Beschwerde gegen SG-Beschluss wegen Fristversäumnis als unzulässig verworfen

SozialrechtSozialgerichtsverfahrenKostenrechtVerworfen

KI-Zusammenfassung

Der Antragsteller legte Beschwerde gegen einen Beschluss des Sozialgerichts Münster ein. Das Landessozialgericht verwirft die Beschwerde als unzulässig, weil die einmonatige Beschwerdefrist nicht eingehalten wurde. Die Monatsfrist beginnt nach Zustellung und endet mit Ablauf des entsprechenden Tages des Folgemonats; Besonderheiten gelten nur bei Wochenend-/Feiertagsfall. Die Kosten bleiben dem Unterlegenen nicht erstattungsfähig.

Ausgang: Beschwerde gegen den Beschluss des Sozialgerichts mangels Einhaltung der einmonatigen Frist als unzulässig verworfen; Kosten nicht zu erstatten.

Abstrakte Rechtssätze

1

Die Beschwerde nach § 173 SGG ist unzulässig, wenn die einmonatige Beschwerdefrist nicht eingehalten wird.

2

Die Monatsfrist beginnt mit dem Tag nach der Zustellung (§ 64 Abs. 1 SGG) und endet mit dem Ablauf desjenigen Tages, welcher nach der Zahl demjenigen entspricht, in den das Ereignis fällt (§ 64 Abs. 2 SGG); Verschiebung gilt nur für Samstag, Sonntag oder Feiertag (§ 64 Abs. 3 SGG).

3

Eine Beschwerde kann fristwahrend auch beim Landessozialgericht eingelegt werden; die Eingabe muss jedoch innerhalb der Monatsfrist beim Gericht eingehen (§ 173 Satz 2 SGG).

4

Die Versäumung der gesetzlichen Beschwerdefrist führt zur Verwerfung der Beschwerde unabhängig von zugleich gestellten Einwendungen zur Prozessunfähigkeit.

5

Nach § 193 Abs. 1 SGG kann das Gericht anordnen, dass die Kosten nicht zu erstatten sind.

Relevante Normen
§ 173 Abs. 1 SGG§ 173 Abs. 2 SGG§ 64 Abs. 1 SGG§ 64 Abs. 2 SGG§ 64 Abs. 3 SGG§ 142 Abs. 2 Satz 3 SGG

Vorinstanzen

Sozialgericht Münster, S 17 R 17/17 ER

Tenor

Die Beschwerde des Antragstellers gegen den Beschluss des Sozialgerichts Münster vom 19.6.2017 wird als unzulässig verworfen.
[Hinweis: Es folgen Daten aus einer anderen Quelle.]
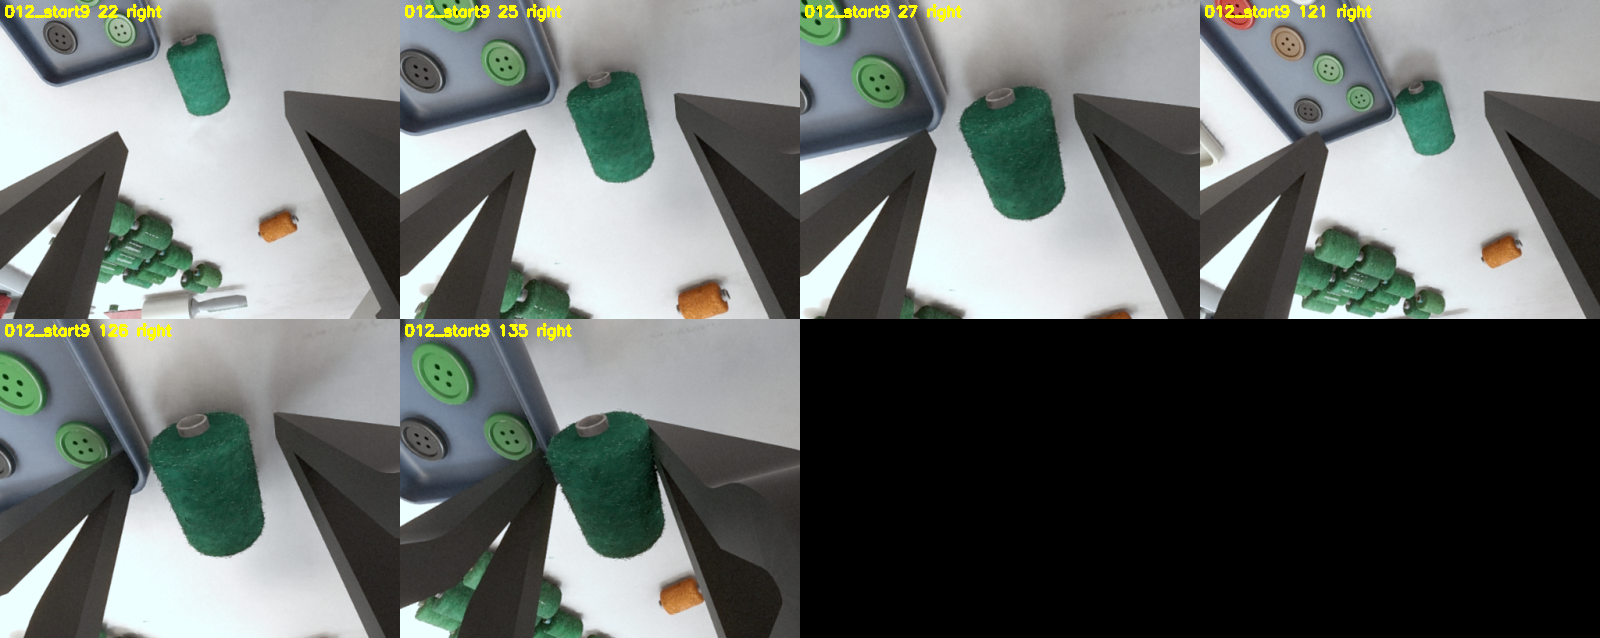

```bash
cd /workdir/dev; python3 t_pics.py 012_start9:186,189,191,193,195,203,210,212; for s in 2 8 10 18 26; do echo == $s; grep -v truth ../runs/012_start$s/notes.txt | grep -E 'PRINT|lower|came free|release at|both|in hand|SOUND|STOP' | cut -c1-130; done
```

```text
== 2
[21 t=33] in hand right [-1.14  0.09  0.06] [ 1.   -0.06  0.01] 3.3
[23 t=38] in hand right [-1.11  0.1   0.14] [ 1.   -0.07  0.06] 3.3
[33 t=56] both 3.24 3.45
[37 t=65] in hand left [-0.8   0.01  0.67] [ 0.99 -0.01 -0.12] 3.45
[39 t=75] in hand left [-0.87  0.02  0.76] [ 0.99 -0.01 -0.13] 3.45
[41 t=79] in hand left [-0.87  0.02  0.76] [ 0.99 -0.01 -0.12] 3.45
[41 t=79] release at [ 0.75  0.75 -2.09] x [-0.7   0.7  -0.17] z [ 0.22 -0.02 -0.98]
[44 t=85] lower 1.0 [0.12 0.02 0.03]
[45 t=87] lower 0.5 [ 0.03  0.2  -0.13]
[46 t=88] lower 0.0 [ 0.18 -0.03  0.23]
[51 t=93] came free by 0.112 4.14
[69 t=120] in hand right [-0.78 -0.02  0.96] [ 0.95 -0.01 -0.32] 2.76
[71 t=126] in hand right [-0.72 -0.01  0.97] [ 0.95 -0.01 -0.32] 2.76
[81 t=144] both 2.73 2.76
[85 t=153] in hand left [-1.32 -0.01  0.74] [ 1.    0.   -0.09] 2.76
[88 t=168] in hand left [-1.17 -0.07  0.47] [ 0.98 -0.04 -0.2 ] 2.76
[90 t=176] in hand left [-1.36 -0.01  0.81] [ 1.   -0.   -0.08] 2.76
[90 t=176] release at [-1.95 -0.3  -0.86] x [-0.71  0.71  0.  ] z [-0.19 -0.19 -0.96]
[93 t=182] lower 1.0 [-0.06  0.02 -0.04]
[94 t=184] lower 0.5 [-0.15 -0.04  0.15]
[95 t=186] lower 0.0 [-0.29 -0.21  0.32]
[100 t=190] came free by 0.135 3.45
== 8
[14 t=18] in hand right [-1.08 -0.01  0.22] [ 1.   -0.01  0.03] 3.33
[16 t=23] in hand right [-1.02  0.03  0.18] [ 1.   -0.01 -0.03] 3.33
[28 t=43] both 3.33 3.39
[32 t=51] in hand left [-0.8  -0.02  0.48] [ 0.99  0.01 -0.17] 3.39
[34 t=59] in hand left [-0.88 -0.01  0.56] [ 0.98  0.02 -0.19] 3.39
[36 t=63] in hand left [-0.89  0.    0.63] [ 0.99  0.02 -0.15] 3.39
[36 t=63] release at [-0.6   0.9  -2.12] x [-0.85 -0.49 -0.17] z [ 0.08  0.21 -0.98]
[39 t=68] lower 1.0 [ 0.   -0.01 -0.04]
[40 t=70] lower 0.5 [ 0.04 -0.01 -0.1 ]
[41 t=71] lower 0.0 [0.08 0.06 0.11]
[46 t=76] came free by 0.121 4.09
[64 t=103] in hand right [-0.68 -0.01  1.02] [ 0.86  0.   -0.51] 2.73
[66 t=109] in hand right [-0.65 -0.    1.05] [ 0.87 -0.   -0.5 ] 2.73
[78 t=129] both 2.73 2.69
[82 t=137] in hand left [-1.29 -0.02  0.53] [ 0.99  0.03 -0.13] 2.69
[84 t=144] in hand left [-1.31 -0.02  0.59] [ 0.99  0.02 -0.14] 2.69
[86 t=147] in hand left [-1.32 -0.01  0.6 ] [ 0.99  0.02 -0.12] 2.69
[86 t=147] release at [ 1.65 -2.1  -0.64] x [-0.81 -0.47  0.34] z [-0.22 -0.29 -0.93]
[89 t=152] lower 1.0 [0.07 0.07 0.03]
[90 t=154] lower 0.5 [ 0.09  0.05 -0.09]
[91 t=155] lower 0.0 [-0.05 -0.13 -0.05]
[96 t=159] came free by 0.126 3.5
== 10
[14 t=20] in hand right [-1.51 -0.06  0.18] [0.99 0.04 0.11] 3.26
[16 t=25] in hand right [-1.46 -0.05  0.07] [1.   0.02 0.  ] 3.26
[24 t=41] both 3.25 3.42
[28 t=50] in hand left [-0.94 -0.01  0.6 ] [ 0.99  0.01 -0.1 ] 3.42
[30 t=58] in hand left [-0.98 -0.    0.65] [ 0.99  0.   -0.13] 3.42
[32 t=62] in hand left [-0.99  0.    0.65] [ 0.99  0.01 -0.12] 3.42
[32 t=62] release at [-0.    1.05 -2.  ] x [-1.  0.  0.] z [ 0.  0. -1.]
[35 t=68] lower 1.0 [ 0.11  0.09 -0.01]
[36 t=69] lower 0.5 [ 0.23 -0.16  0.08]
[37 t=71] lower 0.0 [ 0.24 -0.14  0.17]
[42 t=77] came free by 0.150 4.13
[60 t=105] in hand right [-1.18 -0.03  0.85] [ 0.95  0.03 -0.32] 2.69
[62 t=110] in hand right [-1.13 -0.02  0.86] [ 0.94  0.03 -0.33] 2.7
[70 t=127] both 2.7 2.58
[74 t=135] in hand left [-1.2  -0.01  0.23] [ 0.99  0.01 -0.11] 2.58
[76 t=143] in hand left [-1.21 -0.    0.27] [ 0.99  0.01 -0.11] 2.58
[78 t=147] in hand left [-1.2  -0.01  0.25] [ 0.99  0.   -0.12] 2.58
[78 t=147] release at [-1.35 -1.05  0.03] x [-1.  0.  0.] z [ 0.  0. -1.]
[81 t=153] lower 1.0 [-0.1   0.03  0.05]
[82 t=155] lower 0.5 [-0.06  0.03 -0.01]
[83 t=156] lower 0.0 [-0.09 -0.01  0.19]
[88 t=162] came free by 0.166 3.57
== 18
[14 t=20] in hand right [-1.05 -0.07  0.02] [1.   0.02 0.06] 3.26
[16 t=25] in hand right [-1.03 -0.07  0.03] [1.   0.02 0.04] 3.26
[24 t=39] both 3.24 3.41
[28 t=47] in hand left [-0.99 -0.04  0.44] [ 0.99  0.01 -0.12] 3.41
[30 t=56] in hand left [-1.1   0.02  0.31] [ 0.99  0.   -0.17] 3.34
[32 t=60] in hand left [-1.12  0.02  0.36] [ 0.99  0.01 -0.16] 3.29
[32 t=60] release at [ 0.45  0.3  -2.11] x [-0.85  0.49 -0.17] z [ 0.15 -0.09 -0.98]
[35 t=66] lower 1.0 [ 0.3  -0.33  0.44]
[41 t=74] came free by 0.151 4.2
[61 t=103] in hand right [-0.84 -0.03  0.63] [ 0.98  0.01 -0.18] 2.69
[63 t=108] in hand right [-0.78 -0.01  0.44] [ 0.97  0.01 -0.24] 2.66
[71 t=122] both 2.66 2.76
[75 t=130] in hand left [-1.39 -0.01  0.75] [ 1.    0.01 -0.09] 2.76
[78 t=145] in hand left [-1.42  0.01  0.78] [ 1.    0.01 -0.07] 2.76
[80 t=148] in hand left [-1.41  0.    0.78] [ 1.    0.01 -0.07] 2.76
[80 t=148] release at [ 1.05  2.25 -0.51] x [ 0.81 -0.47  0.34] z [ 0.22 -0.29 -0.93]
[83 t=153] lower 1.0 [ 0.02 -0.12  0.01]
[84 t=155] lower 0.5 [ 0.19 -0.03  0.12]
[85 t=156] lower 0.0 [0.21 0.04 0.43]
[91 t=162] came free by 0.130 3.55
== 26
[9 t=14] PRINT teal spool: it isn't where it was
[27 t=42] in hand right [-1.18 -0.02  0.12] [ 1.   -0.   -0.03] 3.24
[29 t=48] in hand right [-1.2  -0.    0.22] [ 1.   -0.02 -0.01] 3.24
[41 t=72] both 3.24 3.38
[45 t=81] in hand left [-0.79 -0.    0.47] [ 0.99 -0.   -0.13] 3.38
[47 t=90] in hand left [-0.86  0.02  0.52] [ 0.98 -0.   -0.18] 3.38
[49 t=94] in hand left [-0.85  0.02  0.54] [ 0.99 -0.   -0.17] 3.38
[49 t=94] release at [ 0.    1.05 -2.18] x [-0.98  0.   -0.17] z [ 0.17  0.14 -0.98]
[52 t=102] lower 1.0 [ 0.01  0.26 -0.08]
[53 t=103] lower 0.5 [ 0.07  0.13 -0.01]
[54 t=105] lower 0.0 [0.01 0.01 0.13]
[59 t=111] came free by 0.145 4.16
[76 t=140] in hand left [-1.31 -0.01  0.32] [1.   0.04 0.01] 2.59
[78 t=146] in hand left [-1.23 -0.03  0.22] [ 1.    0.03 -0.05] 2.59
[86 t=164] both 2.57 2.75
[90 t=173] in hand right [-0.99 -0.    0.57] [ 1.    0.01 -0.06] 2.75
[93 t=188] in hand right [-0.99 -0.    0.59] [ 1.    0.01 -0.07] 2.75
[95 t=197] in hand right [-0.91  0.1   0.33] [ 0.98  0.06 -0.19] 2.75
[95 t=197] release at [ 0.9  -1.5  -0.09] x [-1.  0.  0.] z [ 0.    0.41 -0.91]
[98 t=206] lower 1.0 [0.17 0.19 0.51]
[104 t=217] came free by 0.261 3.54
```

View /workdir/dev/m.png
Kosten sind nicht zu erstatten.

Gründe

2

Die Beschwerde ist ungeachtet der Frage, ob der Kläger prozessunfähig ist, unzulässig.

3

Der Kläger hat die einmonatige Beschwerdefrist nicht eingehalten. Der angefochtene Beschluss des Sozialgerichts Münster ist dem Antragsteller ausweislich der bei den Akten befindlichen Zustellungsurkunde am Mittwoch, dem 21.6.2017 bekannt gegeben worden. Seine dagegen eingelegte Beschwerde ist beim erkennenden Beschwerdegericht am Montag, dem 24.7.2017 per Fax eingegangen. Diesen Sachverhalt hat der Antragsteller - dazu angehört - durch Fax vom 1.12.2017 mit dem Hinweis bestätigt, das fällige Datum sei der 21. Juli, aber es sei auch richtig, dass der 21. Juli ein Freitag gewesen sei.

4

Die Beschwerde ist am 24.7.2017 nicht fristgerecht eingegangen. Eine Beschwerde ist innerhalb eines Monats nach Bekanntgabe der Entscheidung beim Sozialgericht schriftlich [ ...] einzulegen, § 173 Satz 1 Sozialgerichtsgesetz (SGG). Sie kann auch fristwahrend beim Landessozialgericht eingelegt werden, § 173 Satz 2 SGG. Diese Monatsfrist beginnt mit dem Tag nach der Zustellung, § 64 Abs 1 SGG, hier also mit dem 22.6.2017, und endet mit dem Ablauf desjenigen Tages, welcher nach der Zahl demjenigen entspricht, in den das Ereignis fällt, § 64 Abs 2 SGG, hier der 21.7.2017. Ohne Belang ist, dass es sich dabei um einen Freitag handelt. Besonderheiten gelten nur, wenn das Ende einer Frist auf einen Samstag, Sonntag oder Feiertag fällt, § 64 Abs 3 SGG.

5

Die Beschwerde wäre im Übrigen aus den Gründen der angefochtenen Entscheidung unbegründet, § 142 Abs 2 Satz 3 SGG. Dazu verweist der Senat auf seine den Beteiligten gleichzeitig bekanntgegebenen Beschlüsse vom heutigen Tag in den beiden Parallelverfahren L 18 R 626/17 B und L 18 R 801/17 B.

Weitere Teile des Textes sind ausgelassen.